La violence des supporters
Les rencontres sportives peuvent être l’occasion de violences de supporters. Le sport devient alors le prétexte pour régler des vieilles querelles de proximité ou de rivalité entre deux villes, deux quartiers ou deux clubs voisins. La violence des supporters dans les stades n’est pas un phénomène d’actualité, elle existait déjà dans le passé et peut prendre plusieurs formes.
Les différentes formes de violences des supporters
Les incivilités : Elles désignent un ensemble de faits qui transgressent les normes sociales, qui ne respectent pas les règles de vie en communauté par exemple le respect de l’autre. Cela peut aller des moqueries, des injures, aux propos homophobes, racistes ou sexistes.
Exemples d’actes d’incivilité en France et dans le monde :
- En juin 2004, pendant la coupe d’Europe des nations au Portugal, des « bruits de jungle » ont été lancés à plusieurs reprises en direction du joueur français Sylvain Wiltord par des supporters croates lors du match France/Croatie.
- Le 27 février 2007, suite à des insultes racistes proférées à l’encontre du capitaine de Valenciennes, un supporter violent a été interdit de stade pour une durée de trois mois par le préfet de lorraine.
- En France, le 29 mars 2008 lors du match Lens/Paris, les supporters parisiens ont déployé une banderole avec des propos racistes envers les populations du nord familièrement appelées Ch’ti.
Les actes de violence : Les actes de violences peuvent s’exercer dans l’enceinte des stades ou aux abords de ceux-ci. Ils se traduisent par des affrontements entre supporters, des dégradations, l’utilisation de fumigènes et d’autres engins pyrotechniques....
Exemples de débordements de supporteurs en France et dans le monde :
- Le 02 janvier 1971, à Glasgow (Ecosse) des bagarres font 66 morts et 108 blessés.
- Le 29 mai 1985, à Bruxelles (Belgique), des supporters de la Juventus de Turin sont écrasés contre les grilles suite à une invasion de leur tribune par des supporters de Liverpool. Bilan : 39 morts et plus de 600 blessés.
- Le 15 avril 1989, à Sheffield (Angleterre), des spectateurs sans billets tentent d’entrer dans un stade déjà complet. Bilan : 96 morts et 170 blessés.
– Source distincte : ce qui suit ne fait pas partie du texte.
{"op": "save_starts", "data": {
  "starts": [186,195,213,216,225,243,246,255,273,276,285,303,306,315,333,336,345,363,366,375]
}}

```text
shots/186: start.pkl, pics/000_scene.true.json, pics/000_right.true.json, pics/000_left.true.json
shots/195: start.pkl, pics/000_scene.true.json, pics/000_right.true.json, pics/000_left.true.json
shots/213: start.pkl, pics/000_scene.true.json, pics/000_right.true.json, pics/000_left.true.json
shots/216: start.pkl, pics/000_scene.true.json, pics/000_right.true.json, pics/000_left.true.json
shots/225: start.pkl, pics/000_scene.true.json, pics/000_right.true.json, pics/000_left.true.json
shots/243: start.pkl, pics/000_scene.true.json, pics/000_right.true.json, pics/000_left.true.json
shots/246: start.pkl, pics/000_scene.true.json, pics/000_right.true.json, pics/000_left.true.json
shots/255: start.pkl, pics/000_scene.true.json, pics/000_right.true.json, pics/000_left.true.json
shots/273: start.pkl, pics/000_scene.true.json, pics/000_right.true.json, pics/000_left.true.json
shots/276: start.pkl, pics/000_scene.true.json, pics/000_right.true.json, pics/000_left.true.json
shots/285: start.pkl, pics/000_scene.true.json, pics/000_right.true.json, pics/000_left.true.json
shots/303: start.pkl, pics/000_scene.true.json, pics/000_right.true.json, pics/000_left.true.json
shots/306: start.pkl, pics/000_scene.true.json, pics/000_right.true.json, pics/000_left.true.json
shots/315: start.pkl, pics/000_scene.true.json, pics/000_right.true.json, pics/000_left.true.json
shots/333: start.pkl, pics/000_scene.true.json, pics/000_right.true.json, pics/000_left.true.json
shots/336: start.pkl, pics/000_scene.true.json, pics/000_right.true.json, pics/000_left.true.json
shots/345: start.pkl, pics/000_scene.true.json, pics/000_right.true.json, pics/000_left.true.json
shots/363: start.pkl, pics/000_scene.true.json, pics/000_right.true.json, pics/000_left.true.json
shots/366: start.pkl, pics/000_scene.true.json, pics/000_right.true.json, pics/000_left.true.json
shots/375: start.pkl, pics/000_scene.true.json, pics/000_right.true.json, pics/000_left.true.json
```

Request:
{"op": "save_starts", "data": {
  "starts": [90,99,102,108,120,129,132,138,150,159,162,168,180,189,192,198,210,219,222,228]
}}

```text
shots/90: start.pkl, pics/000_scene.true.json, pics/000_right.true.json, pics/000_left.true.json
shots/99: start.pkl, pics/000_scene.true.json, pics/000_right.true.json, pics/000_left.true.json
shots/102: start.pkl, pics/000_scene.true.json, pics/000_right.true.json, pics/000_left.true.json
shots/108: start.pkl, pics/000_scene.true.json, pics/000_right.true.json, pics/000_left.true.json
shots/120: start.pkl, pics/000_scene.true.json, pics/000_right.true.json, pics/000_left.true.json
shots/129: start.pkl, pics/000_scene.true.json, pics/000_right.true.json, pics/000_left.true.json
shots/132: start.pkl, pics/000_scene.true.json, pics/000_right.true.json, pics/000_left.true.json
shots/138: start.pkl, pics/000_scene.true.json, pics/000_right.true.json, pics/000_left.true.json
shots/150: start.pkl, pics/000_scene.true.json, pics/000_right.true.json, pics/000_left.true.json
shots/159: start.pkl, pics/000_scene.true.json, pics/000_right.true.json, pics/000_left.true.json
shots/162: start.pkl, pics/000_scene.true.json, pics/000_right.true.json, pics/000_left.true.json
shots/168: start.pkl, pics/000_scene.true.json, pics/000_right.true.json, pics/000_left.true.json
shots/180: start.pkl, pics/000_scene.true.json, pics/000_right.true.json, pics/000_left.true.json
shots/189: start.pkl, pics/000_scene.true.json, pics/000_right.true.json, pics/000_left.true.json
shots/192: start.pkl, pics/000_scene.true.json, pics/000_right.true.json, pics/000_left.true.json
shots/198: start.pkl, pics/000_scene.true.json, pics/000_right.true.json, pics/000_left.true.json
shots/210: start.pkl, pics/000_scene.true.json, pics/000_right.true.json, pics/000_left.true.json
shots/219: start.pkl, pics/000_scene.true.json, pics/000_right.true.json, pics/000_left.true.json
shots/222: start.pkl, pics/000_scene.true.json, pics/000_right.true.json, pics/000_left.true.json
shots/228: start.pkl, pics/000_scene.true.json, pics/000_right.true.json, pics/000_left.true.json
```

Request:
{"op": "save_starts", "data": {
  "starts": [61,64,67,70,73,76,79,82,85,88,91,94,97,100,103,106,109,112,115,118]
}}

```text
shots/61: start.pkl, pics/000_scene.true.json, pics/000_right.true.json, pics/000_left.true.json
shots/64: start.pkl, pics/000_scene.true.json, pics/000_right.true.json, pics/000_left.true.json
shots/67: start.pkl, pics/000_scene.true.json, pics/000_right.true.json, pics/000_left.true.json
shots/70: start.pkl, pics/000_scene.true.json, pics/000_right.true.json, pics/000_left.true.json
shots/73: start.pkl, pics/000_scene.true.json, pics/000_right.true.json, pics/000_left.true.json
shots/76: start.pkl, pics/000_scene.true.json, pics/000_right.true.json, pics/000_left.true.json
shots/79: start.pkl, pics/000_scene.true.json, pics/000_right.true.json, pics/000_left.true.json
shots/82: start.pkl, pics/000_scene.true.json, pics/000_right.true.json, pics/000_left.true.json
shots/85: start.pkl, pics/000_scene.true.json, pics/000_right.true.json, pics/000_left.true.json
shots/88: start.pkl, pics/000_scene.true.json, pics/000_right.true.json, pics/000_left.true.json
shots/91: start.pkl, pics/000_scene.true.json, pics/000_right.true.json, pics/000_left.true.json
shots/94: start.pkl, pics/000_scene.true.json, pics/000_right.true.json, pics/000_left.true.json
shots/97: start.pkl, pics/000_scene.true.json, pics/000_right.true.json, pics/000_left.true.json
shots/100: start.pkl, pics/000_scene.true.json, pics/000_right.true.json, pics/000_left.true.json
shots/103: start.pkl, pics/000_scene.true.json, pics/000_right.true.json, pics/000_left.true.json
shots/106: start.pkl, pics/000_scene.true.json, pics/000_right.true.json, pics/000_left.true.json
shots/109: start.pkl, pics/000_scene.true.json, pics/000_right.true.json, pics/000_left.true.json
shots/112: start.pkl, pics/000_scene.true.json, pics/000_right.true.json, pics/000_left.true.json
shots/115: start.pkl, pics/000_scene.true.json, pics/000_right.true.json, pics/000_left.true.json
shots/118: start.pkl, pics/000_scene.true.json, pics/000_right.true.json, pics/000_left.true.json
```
- Le 29 janvier 1995, à Gènes (Italie), un supporter de Gènes est mortellement poignardé par un supporter milanais lors d’un match de série A.
- Le 23 novembre 2006, un policier tue un supporter du PSG qui poursuivait, accompagné d’une centaine de hooligans, un supporter de l’équipe de Tel-Aviv.
- Le 17 septembre 2009, lors du match qui opposait le Toulouse Football Club au Partizan de Belgrade en Serbie, un supporter toulousain a été pris à partie et violemment agressé à coup de battes de base-ball par un groupe de hooligans du Partizan. Il n’a pas survécu à ses blessures.
- Le 25 octobre 2009, après le report du match OM-PSG pour cause de grippe A, de violents affrontements ont opposé les supporters des deux équipes.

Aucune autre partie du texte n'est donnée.